5) Lena Headey as Ma-Ma in Dredd
We have really been lacking some badass women in film these days. We had Sarah Connor and Ripley and we were content for a while as women (or whatever feminist-type statement I should be making). I was thrilled to go watch Dredd and see, in a highly testosterone-filled film, a small, skinny badass woman as the terrifying gang leader. Not because GIRL POWER WOO, but because it emphasises how little power we have, no matter how BIG we think we are. Dredd, a huge man, wearing a fuck tonne of armour and a shit load of experience takes an hour and half to take down a gang leader, who used to be a hooker. We cannot underestimate people; they may fuck us up. Also, her scar is amazing.
6) Joseph Gordon-Levitt as Joe in Looper
Our young Joe is all grown up and acting in big grown up films. I remember when he was that funny looking kid in Third Rock From The Sun, and suddenly he’s kicking ass in Inception. It feels like I’ve grown up with him and because of that I’m obviously secretly in love with him. Shh, don’t tell him, it’ll be awkward between us. His portrayal in this film as a young Bruce Willis was scarily good. I honestly wasn’t sure who was narrating the film. His expressions (well, the squinting) were perfectly executed and he carried out this performance immaculately. Well done Joe, you sexy bastard.
7) Iko Uwais as Rama in The Raid: Redemption
I hope you’ve all seen this film because it’s DAMN good. DAMN good. As soon as I finished watching the film, the first thing I wanted to do was switch on my Xbox and kill as many things as possible. The main character (a badass, indestructible martial arts expert) spends the whole film KILLING everything he sees. In once scene, Rama and his brother spend around half an hour trying to kill this one man. SO INTENSE, I CAN’T EVEN.
8) Sigourney Weaver as The Director in Cabin In The Woods
There isn’t much to say about this other than SIGOURNEY WEAVER IS IN CABIN IN THE WOODS! At the end of the movie, she appears in this temple-like scenario and it is out of the damn blue. She’s just there. One minute, the film’s kind of ending and then BOOM Sigourney Weaver. Brilliant.

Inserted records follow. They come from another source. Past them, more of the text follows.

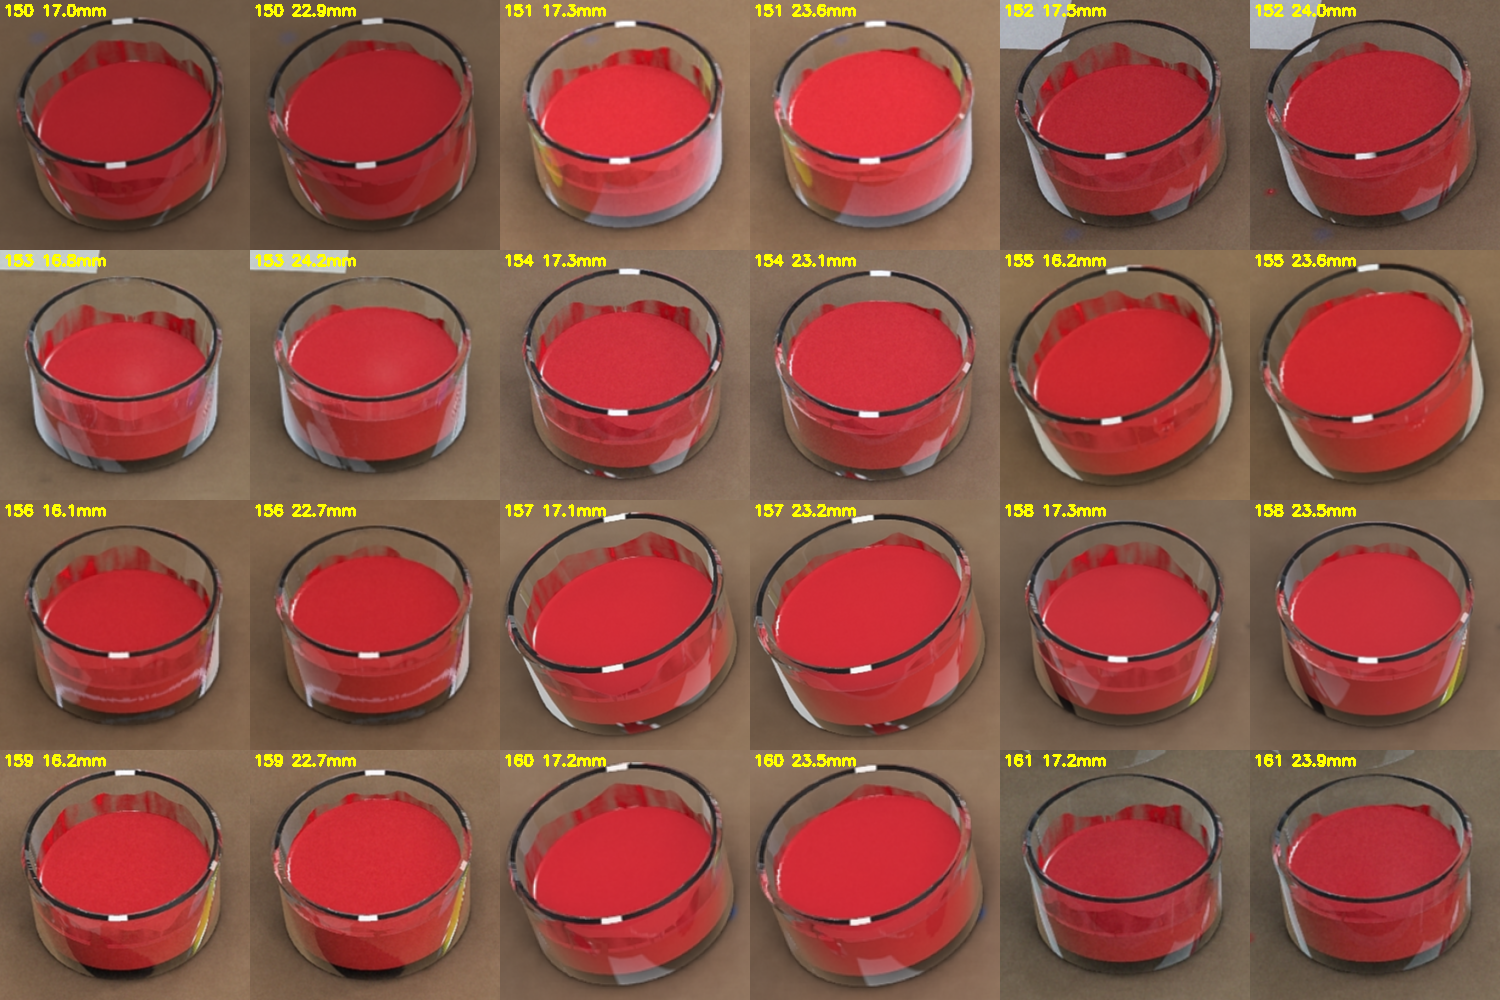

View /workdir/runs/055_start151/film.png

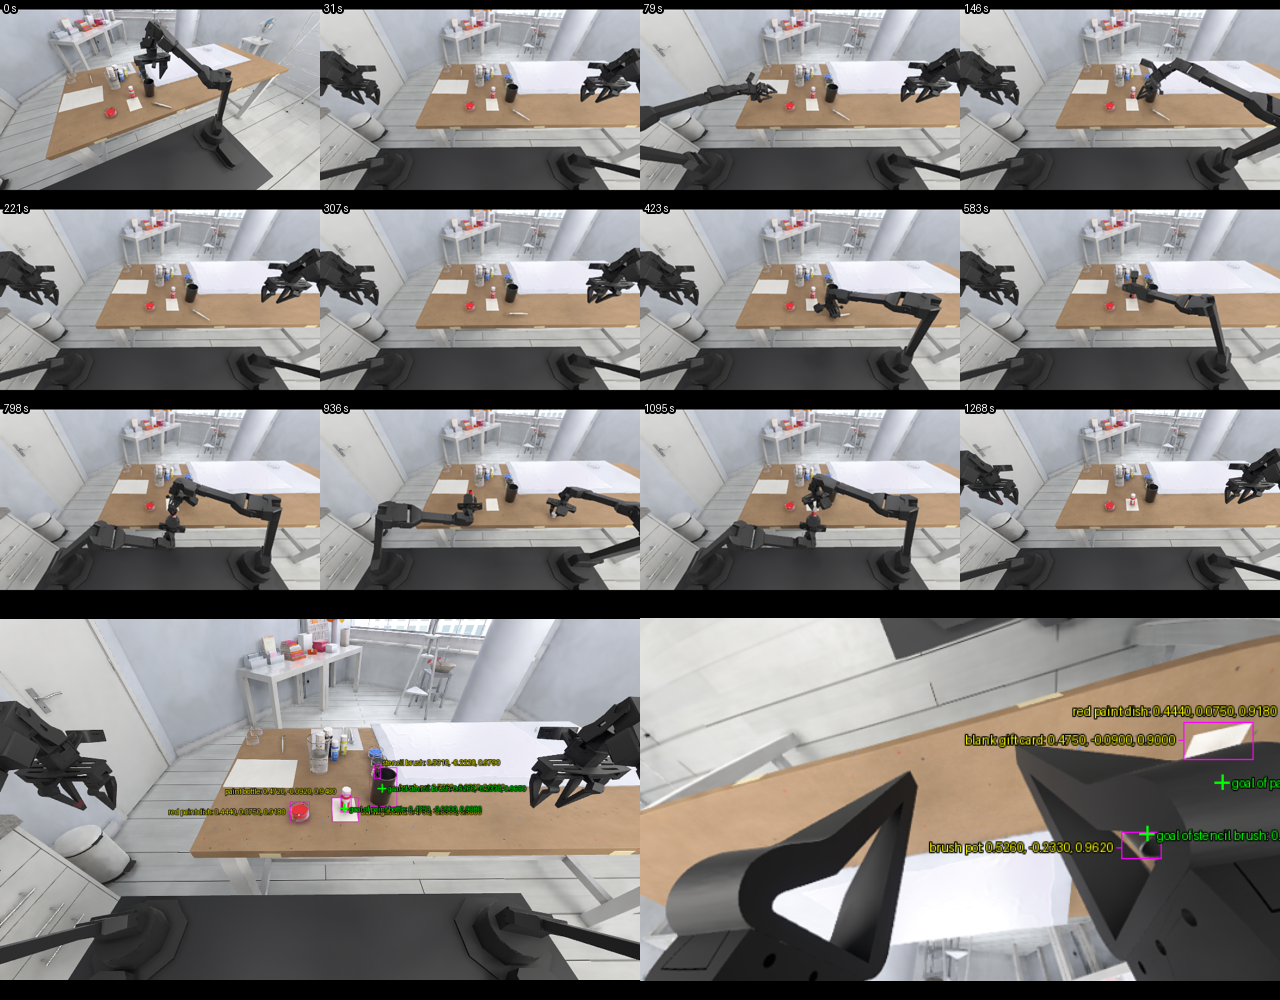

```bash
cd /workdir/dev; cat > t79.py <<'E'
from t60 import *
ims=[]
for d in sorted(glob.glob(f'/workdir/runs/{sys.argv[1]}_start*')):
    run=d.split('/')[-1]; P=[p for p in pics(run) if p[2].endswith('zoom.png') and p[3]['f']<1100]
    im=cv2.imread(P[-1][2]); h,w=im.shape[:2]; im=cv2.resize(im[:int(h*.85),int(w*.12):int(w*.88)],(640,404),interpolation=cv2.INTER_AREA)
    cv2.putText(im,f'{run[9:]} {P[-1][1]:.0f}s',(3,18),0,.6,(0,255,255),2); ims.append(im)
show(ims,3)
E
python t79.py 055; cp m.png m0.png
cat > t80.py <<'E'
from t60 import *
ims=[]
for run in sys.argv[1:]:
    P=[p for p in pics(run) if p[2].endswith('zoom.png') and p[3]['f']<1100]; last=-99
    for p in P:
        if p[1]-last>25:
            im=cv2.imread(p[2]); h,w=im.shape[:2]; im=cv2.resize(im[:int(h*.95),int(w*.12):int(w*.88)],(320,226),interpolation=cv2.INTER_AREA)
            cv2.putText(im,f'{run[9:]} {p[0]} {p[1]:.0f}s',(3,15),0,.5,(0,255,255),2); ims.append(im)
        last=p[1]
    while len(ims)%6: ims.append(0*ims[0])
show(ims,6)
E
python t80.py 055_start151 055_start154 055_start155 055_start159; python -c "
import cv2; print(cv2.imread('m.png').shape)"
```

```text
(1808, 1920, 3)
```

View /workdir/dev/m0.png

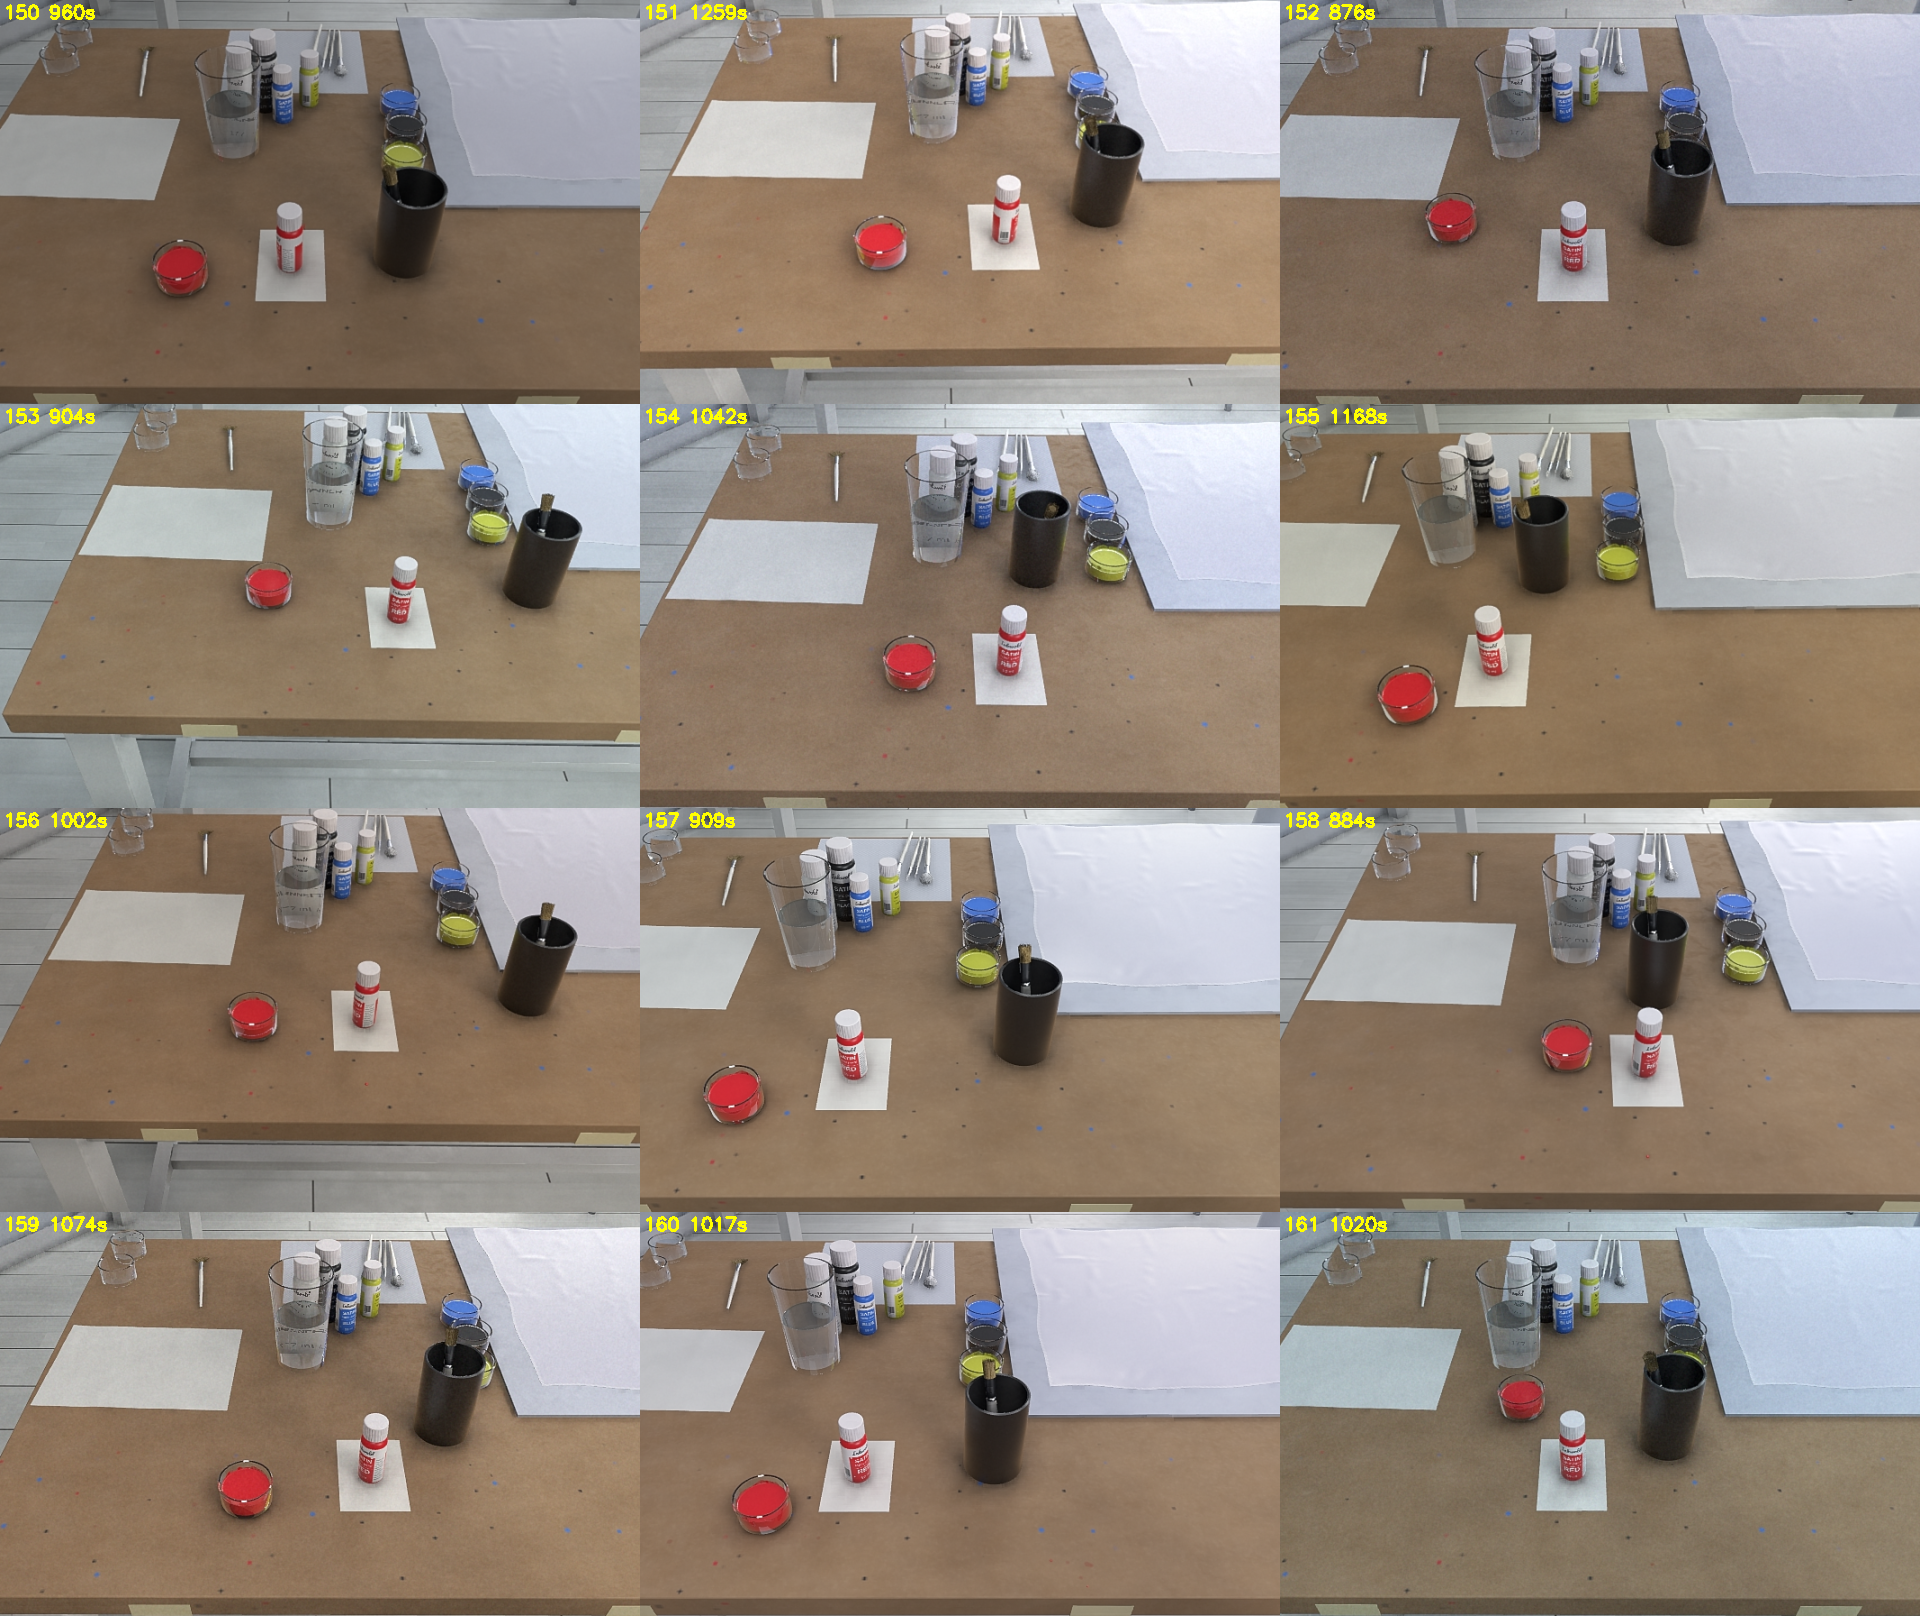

9) Anne Hathaway as Selina Kyle in The Dark Knight Rises
Anne Hathaway’s a bit blah in my eyes, a bit drab, a tad uninspiring. I watched Princess Diaries and I was not impressed. Neither am I attracted to her face – I find her features far too big for her tiny head. When she smiles, I almost expect her lips to come out of the sides of her face. Her neck is so long sometimes I worry her head will just start bobbing up and down like a jack in the box. I found her acting average if not forgettable.
I will now eat all my words. She portrayed a fucking amazing Selina Kyle and her ass was brilliant.
10) Neil Maskell as Jay in Kill List
I was shocked with this film for two reasons: I never knew of its existence and then suddenly Tyres from Spaced appears in it – but this isn’t about him. Neil Maskell, a genuinely mediocre actor, in films with Danny Dyer and Football Factory, impressed the socks off me. He plays a father, husband and hitman, who gets embroiled in a journey of snuff, Satanists and horrific murder. The scenes at home with his wife and when he’s drinking with his friends don’t feel acted. He is at home in this persona and it is unnerving how quickly he turns from that to murderer in a matter of seconds.